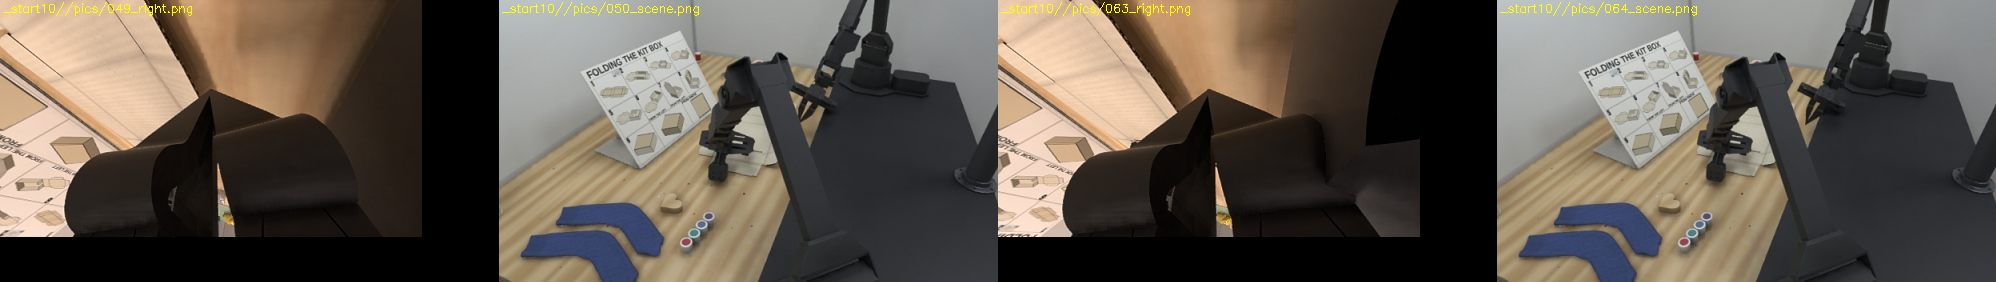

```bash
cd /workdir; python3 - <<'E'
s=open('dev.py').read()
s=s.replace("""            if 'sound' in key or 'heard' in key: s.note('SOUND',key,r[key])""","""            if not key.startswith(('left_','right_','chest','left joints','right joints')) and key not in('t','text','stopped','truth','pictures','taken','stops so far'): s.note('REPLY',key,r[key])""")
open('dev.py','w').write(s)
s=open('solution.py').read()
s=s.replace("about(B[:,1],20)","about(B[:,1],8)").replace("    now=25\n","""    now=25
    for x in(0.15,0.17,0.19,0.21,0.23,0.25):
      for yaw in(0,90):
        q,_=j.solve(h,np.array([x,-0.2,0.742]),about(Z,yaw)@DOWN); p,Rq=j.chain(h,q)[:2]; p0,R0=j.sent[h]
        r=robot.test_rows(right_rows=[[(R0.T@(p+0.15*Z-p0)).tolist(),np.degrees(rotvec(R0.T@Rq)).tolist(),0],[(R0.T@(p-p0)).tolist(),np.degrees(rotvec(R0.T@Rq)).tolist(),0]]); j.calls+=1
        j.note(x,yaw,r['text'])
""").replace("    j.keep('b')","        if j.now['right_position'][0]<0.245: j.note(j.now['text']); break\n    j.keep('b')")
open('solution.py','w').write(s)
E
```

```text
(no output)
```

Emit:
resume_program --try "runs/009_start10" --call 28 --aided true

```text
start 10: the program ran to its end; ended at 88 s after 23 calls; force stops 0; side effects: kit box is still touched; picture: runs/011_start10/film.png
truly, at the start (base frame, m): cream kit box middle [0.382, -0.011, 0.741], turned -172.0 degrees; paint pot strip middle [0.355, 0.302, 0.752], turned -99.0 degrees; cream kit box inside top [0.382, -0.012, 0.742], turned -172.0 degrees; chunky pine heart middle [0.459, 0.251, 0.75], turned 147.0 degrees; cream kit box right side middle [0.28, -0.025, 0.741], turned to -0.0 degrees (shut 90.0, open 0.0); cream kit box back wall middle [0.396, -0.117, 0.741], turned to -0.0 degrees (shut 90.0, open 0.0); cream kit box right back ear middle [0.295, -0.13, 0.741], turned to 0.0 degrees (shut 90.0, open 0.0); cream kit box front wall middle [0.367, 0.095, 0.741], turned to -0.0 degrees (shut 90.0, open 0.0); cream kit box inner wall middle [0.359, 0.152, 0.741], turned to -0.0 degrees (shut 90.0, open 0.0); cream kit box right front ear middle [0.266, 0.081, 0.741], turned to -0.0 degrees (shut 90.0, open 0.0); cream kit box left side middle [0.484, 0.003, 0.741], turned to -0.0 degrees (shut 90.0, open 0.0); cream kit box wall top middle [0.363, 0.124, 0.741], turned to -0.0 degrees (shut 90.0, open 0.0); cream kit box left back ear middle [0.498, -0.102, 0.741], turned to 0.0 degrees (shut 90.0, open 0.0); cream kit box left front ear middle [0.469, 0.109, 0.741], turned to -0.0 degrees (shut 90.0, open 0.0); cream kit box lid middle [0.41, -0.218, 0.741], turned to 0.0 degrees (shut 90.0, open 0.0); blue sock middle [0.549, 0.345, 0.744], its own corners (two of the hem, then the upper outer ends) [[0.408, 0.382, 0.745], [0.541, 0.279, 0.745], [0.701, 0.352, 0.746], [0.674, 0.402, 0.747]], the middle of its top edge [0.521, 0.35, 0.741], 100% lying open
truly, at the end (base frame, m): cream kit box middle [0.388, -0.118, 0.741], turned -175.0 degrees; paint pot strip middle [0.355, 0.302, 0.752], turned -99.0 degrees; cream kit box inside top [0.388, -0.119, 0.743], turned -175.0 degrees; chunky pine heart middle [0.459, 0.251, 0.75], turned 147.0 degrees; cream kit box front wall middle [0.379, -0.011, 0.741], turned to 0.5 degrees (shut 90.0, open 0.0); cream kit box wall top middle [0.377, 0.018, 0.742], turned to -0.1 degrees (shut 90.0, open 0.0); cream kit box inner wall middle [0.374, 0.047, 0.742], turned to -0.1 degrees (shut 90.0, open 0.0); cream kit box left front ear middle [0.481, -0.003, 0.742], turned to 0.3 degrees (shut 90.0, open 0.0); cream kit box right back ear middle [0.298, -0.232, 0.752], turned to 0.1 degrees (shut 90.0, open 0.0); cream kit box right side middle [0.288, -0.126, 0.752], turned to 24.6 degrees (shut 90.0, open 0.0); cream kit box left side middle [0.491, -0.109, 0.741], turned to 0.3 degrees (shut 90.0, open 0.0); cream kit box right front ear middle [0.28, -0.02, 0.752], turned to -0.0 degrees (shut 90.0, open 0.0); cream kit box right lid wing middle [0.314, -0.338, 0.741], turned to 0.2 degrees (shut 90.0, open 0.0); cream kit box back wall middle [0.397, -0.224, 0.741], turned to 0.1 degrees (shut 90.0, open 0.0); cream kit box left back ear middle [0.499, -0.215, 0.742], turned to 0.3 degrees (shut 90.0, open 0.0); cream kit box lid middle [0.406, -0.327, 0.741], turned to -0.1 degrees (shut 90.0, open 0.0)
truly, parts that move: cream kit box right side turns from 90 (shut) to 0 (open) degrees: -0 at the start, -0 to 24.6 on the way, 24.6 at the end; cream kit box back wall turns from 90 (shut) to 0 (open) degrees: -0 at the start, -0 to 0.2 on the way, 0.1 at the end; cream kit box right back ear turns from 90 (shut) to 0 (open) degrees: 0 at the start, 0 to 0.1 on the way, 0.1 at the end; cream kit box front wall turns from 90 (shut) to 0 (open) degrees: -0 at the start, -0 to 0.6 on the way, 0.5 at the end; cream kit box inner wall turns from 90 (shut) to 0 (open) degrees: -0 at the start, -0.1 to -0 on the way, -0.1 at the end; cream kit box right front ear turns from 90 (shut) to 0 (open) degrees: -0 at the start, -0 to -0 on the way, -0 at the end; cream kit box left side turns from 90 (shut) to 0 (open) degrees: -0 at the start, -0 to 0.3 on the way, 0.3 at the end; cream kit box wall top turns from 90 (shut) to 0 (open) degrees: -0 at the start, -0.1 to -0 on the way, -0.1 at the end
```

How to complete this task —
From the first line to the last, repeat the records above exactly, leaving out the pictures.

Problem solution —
```bash
cd /workdir; python3 - <<'E'
s=open('dev.py').read()
s=s.replace("""            if 'sound' in key or 'heard' in key: s.note('SOUND',key,r[key])""","""            if not key.startswith(('left_','right_','chest','left joints','right joints')) and key not in('t','text','stopped','truth','pictures','taken','stops so far'): s.note('REPLY',key,r[key])""")
open('dev.py','w').write(s)
s=open('solution.py').read()
s=s.replace("about(B[:,1],20)","about(B[:,1],8)").replace("    now=25\n","""    now=25
    for x in(0.15,0.17,0.19,0.21,0.23,0.25):
      for yaw in(0,90):
        q,_=j.solve(h,np.array([x,-0.2,0.742]),about(Z,yaw)@DOWN); p,Rq=j.chain(h,q)[:2]; p0,R0=j.sent[h]
        r=robot.test_rows(right_rows=[[(R0.T@(p+0.15*Z-p0)).tolist(),np.degrees(rotvec(R0.T@Rq)).tolist(),0],[(R0.T@(p-p0)).tolist(),np.degrees(rotvec(R0.T@Rq)).tolist(),0]]); j.calls+=1
        j.note(x,yaw,r['text'])
""").replace("    j.keep('b')","        if j.now['right_position'][0]<0.245: j.note(j.now['text']); break\n    j.keep('b')")
open('solution.py','w').write(s)
E
```

```text
(no output)
```

Emit:
resume_program --try "runs/009_start10" --call 28 --aided true

```text
start 10: the program ran to its end; ended at 88 s after 23 calls; force stops 0; side effects: kit box is still touched; picture: runs/011_start10/film.png
truly, at the start (base frame, m): cream kit box middle [0.382, -0.011, 0.741], turned -172.0 degrees; paint pot strip middle [0.355, 0.302, 0.752], turned -99.0 degrees; cream kit box inside top [0.382, -0.012, 0.742], turned -172.0 degrees; chunky pine heart middle [0.459, 0.251, 0.75], turned 147.0 degrees; cream kit box right side middle [0.28, -0.025, 0.741], turned to -0.0 degrees (shut 90.0, open 0.0); cream kit box back wall middle [0.396, -0.117, 0.741], turned to -0.0 degrees (shut 90.0, open 0.0); cream kit box right back ear middle [0.295, -0.13, 0.741], turned to 0.0 degrees (shut 90.0, open 0.0); cream kit box front wall middle [0.367, 0.095, 0.741], turned to -0.0 degrees (shut 90.0, open 0.0); cream kit box inner wall middle [0.359, 0.152, 0.741], turned to -0.0 degrees (shut 90.0, open 0.0); cream kit box right front ear middle [0.266, 0.081, 0.741], turned to -0.0 degrees (shut 90.0, open 0.0); cream kit box left side middle [0.484, 0.003, 0.741], turned to -0.0 degrees (shut 90.0, open 0.0); cream kit box wall top middle [0.363, 0.124, 0.741], turned to -0.0 degrees (shut 90.0, open 0.0); cream kit box left back ear middle [0.498, -0.102, 0.741], turned to 0.0 degrees (shut 90.0, open 0.0); cream kit box left front ear middle [0.469, 0.109, 0.741], turned to -0.0 degrees (shut 90.0, open 0.0); cream kit box lid middle [0.41, -0.218, 0.741], turned to 0.0 degrees (shut 90.0, open 0.0); blue sock middle [0.549, 0.345, 0.744], its own corners (two of the hem, then the upper outer ends) [[0.408, 0.382, 0.745], [0.541, 0.279, 0.745], [0.701, 0.352, 0.746], [0.674, 0.402, 0.747]], the middle of its top edge [0.521, 0.35, 0.741], 100% lying open
truly, at the end (base frame, m): cream kit box middle [0.388, -0.118, 0.741], turned -175.0 degrees; paint pot strip middle [0.355, 0.302, 0.752], turned -99.0 degrees; cream kit box inside top [0.388, -0.119, 0.743], turned -175.0 degrees; chunky pine heart middle [0.459, 0.251, 0.75], turned 147.0 degrees; cream kit box front wall middle [0.379, -0.011, 0.741], turned to 0.5 degrees (shut 90.0, open 0.0); cream kit box wall top middle [0.377, 0.018, 0.742], turned to -0.1 degrees (shut 90.0, open 0.0); cream kit box inner wall middle [0.374, 0.047, 0.742], turned to -0.1 degrees (shut 90.0, open 0.0); cream kit box left front ear middle [0.481, -0.003, 0.742], turned to 0.3 degrees (shut 90.0, open 0.0); cream kit box right back ear middle [0.298, -0.232, 0.752], turned to 0.1 degrees (shut 90.0, open 0.0); cream kit box right side middle [0.288, -0.126, 0.752], turned to 24.6 degrees (shut 90.0, open 0.0); cream kit box left side middle [0.491, -0.109, 0.741], turned to 0.3 degrees (shut 90.0, open 0.0); cream kit box right front ear middle [0.28, -0.02, 0.752], turned to -0.0 degrees (shut 90.0, open 0.0); cream kit box right lid wing middle [0.314, -0.338, 0.741], turned to 0.2 degrees (shut 90.0, open 0.0); cream kit box back wall middle [0.397, -0.224, 0.741], turned to 0.1 degrees (shut 90.0, open 0.0); cream kit box left back ear middle [0.499, -0.215, 0.742], turned to 0.3 degrees (shut 90.0, open 0.0); cream kit box lid middle [0.406, -0.327, 0.741], turned to -0.1 degrees (shut 90.0, open 0.0)
truly, parts that move: cream kit box right side turns from 90 (shut) to 0 (open) degrees: -0 at the start, -0 to 24.6 on the way, 24.6 at the end; cream kit box back wall turns from 90 (shut) to 0 (open) degrees: -0 at the start, -0 to 0.2 on the way, 0.1 at the end; cream kit box right back ear turns from 90 (shut) to 0 (open) degrees: 0 at the start, 0 to 0.1 on the way, 0.1 at the end; cream kit box front wall turns from 90 (shut) to 0 (open) degrees: -0 at the start, -0 to 0.6 on the way, 0.5 at the end; cream kit box inner wall turns from 90 (shut) to 0 (open) degrees: -0 at the start, -0.1 to -0 on the way, -0.1 at the end; cream kit box right front ear turns from 90 (shut) to 0 (open) degrees: -0 at the start, -0 to -0 on the way, -0 at the end; cream kit box left side turns from 90 (shut) to 0 (open) degrees: -0 at the start, -0 to 0.3 on the way, 0.3 at the end; cream kit box wall top turns from 90 (shut) to 0 (open) degrees: -0 at the start, -0.1 to -0 on the way, -0.1 at the end
```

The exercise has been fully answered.